Is light pollution a problem?

Yes

  • It disrupts wildlife. Excessive light pollution in cities can result in the disruption of wildlife due to the confusion caused by the artificial light level over day and night.
  • Stars would be far more visible and interesting if light pollution didn't exist. In some major cities like New York and sometimes Paris and London, the stars are not visible at all because of light pollution. Even in smaller cities, light pollution blocks the view of the sky. The night sky would be far more interesting and has proven to be better without light pollution. Initiatives like Earth Hour help light pollution to ease and makes the view of the sky much more visible. It is not a life or death situation but this still is a problem and astronomers would love the problem to be fixed. Even Lisa Simpson ( From The Simpsons) has a strong dislike of light pollution and Springfield temporarily fixes the problem in one episode.


No

  • It doesn't harm anyone. Light pollution is only a bit of light. It has never been known to cause any serious illnesses.




Can light pollution be eradicated?

Yes

  • It is caused by humans, so humans can eradicate it. Humans can easily stop using some things that produce light. This may be inconvenient for some people but it would be successful in eradicating light pollution.




No

  • Humans are used to using electrical goods. Humans are now very used to electrical goods, and as a result they would struggle to stop using them.

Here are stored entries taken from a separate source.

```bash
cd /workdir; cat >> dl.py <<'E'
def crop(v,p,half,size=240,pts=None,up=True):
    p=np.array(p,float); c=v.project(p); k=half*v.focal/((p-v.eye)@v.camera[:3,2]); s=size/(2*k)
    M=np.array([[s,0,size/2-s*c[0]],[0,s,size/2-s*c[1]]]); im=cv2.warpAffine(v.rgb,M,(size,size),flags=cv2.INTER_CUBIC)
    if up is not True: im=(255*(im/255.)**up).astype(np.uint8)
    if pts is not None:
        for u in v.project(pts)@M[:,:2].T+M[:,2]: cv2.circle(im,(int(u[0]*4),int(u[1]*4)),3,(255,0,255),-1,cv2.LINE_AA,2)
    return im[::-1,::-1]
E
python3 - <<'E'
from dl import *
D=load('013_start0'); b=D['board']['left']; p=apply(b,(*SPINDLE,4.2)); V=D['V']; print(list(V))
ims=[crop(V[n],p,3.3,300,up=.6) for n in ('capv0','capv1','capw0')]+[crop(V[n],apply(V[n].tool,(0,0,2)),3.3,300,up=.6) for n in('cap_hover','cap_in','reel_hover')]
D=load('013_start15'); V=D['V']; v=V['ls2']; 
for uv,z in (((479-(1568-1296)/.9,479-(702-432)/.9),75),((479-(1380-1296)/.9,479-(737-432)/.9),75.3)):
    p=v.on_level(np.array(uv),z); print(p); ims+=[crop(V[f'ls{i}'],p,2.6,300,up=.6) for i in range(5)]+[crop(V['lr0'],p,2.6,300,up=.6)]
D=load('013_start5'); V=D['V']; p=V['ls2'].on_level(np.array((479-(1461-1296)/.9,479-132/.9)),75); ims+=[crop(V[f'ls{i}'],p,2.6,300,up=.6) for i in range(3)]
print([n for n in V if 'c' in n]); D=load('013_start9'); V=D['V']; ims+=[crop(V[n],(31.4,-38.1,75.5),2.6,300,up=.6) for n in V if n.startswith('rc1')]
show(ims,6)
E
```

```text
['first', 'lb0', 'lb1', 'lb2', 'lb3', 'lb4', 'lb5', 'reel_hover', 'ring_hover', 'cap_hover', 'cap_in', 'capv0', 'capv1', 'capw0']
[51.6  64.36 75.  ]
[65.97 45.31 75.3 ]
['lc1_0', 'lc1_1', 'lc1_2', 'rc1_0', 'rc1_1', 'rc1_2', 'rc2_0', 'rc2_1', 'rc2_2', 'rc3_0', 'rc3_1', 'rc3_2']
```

Should light pollution be eradicated?

Yes

  • It disrupts wildlife and can easily be stopped. Excessive light pollution in cities can result in the disruption of wildlife due to the confusion caused by the artificial light level over day and night. In addition, this problem can easily be prevented by eradicating light pollution. It can easily be stopped, too, simply by reducing the lights that are on during the night. Councils and governments should consider dimming lights to make light pollution lees of a problem.


No

  • There are no problems with light pollution. Light pollution is only a bit of light. It has never been known to cause any serious illnesses.